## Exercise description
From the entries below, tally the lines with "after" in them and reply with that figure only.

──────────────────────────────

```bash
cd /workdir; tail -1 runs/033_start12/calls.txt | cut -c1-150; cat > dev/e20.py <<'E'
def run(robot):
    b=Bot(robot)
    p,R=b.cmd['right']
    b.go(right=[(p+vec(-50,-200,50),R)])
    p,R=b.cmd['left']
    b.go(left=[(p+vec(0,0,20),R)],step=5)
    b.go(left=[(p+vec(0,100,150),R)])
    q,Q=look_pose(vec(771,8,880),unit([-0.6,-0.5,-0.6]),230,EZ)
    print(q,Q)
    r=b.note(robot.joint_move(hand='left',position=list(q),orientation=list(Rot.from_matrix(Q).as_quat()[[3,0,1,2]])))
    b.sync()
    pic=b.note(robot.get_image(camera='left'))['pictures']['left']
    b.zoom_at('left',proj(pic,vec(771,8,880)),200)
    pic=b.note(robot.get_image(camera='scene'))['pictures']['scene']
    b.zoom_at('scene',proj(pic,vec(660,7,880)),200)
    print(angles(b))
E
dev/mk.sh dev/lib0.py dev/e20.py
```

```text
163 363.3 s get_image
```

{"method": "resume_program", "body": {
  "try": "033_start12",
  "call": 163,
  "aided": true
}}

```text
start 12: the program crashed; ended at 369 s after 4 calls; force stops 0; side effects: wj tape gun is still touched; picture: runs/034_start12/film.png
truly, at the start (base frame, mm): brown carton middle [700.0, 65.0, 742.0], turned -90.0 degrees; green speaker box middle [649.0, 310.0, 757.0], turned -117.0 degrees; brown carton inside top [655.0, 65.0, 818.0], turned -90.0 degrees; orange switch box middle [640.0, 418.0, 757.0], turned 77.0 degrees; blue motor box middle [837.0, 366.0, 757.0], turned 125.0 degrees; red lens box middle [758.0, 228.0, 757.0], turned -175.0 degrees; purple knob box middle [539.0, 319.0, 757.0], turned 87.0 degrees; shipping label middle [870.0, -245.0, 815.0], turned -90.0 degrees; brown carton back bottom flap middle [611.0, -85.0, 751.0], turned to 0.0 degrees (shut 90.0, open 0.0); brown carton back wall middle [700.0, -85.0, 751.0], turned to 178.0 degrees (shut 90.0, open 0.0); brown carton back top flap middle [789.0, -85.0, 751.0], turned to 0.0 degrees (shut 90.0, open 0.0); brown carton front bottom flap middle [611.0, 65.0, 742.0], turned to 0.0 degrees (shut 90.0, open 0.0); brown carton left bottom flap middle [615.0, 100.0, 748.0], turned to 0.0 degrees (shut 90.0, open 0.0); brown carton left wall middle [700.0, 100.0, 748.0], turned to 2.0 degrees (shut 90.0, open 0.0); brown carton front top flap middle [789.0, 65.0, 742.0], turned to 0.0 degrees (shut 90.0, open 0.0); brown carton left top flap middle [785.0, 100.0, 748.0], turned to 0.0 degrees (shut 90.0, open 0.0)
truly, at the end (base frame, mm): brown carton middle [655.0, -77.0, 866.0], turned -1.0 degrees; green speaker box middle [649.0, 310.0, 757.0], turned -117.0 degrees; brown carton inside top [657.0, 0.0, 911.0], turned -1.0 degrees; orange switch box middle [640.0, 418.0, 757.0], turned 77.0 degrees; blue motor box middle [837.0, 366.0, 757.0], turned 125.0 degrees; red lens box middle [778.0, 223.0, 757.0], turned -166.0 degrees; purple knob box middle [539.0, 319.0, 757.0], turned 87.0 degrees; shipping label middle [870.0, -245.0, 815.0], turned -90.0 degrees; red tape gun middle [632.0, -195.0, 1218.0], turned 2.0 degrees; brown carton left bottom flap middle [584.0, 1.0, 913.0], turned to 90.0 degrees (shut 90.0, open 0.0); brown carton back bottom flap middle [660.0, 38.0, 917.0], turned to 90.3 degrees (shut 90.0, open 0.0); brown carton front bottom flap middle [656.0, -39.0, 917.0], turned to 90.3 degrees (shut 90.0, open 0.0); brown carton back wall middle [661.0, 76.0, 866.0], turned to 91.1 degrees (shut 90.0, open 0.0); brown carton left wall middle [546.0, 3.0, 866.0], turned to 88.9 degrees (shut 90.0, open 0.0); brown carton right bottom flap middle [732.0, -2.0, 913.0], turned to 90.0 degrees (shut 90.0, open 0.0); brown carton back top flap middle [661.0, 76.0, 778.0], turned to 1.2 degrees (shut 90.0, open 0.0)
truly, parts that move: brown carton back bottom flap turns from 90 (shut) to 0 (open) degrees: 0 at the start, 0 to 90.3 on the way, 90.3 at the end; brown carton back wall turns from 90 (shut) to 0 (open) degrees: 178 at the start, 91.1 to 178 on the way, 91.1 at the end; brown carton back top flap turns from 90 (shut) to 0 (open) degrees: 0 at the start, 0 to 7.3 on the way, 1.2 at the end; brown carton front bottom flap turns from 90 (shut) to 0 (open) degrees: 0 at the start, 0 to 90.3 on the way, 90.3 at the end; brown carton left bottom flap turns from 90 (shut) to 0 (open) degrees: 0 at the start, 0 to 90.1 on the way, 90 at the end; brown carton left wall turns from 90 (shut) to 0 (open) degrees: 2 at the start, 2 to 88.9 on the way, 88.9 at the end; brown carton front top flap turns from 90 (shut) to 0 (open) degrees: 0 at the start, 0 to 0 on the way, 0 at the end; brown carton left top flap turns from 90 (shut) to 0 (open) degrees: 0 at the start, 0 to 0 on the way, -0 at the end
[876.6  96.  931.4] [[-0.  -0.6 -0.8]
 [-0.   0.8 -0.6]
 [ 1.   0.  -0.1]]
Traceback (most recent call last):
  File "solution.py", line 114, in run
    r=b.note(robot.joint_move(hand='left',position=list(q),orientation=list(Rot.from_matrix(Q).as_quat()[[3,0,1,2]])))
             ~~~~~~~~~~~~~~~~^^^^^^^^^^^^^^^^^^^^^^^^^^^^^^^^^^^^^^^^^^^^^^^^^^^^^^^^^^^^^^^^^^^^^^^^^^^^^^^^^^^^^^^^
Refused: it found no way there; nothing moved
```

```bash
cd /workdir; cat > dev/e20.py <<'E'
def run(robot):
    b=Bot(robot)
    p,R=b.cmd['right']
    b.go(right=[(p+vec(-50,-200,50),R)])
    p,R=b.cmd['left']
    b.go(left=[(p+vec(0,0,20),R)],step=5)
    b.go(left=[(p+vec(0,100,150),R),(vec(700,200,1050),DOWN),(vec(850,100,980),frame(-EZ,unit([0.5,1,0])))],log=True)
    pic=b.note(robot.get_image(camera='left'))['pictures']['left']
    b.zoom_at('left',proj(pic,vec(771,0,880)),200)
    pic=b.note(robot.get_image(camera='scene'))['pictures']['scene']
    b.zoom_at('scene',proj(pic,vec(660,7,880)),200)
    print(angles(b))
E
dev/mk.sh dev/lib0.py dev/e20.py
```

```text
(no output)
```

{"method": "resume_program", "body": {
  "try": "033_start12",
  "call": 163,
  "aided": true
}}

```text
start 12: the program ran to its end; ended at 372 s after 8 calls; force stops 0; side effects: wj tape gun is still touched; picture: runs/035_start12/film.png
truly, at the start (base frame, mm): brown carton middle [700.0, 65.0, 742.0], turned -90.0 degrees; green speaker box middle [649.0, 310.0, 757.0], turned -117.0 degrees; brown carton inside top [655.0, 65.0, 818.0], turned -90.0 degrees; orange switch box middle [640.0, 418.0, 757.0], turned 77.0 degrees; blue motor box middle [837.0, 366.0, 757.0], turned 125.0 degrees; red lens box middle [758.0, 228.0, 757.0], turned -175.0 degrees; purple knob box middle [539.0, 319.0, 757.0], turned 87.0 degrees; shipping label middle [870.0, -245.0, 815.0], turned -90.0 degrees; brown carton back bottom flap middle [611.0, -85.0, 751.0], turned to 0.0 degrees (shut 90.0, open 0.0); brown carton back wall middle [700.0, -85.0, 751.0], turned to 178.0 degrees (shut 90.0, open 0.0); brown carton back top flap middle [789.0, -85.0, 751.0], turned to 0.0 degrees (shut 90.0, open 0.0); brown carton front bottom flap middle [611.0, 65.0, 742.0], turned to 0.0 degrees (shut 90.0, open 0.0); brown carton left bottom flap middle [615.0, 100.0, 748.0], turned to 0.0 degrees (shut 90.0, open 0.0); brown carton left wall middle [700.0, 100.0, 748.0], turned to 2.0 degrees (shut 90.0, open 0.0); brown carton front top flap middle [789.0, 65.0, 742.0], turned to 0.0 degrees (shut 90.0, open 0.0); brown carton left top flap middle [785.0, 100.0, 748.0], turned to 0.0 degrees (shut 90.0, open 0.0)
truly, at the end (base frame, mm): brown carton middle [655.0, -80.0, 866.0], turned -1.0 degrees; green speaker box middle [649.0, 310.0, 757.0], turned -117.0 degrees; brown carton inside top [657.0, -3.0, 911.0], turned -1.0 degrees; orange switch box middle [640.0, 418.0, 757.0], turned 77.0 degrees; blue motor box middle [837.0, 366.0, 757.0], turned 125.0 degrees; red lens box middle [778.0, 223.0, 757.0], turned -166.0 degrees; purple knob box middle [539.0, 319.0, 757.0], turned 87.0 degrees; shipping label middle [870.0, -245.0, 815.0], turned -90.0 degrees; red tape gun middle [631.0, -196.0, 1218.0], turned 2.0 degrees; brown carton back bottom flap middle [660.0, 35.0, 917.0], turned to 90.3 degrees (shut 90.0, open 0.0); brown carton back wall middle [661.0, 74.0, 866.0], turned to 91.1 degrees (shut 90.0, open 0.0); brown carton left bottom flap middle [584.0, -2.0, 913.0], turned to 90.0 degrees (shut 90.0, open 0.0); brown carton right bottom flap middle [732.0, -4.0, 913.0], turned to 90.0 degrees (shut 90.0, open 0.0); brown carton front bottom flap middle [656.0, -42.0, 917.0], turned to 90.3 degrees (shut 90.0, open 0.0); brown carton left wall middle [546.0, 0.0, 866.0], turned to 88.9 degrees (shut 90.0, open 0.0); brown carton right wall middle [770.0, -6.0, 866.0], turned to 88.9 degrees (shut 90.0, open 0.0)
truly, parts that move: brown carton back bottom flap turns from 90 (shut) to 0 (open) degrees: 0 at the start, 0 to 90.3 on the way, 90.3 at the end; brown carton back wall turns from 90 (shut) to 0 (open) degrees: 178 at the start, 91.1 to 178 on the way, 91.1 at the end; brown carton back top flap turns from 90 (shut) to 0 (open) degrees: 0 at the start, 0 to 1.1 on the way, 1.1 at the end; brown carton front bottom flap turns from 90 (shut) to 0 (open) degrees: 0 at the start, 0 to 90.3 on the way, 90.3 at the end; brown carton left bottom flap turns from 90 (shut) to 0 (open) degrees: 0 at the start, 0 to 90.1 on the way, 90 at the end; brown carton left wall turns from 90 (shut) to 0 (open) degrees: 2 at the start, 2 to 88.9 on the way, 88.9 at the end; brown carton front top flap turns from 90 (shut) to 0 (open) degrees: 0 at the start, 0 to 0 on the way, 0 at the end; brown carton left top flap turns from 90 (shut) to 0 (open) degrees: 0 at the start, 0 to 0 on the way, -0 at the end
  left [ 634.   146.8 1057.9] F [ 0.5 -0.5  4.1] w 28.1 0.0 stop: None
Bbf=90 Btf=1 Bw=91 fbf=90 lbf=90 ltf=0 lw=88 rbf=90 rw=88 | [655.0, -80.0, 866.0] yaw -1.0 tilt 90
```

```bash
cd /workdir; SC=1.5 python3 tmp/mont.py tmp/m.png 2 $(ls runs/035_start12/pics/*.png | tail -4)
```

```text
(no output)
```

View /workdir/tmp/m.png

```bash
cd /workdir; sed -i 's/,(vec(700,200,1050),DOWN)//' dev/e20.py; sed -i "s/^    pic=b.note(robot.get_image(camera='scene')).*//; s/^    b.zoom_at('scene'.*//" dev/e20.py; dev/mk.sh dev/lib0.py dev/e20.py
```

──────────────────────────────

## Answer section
2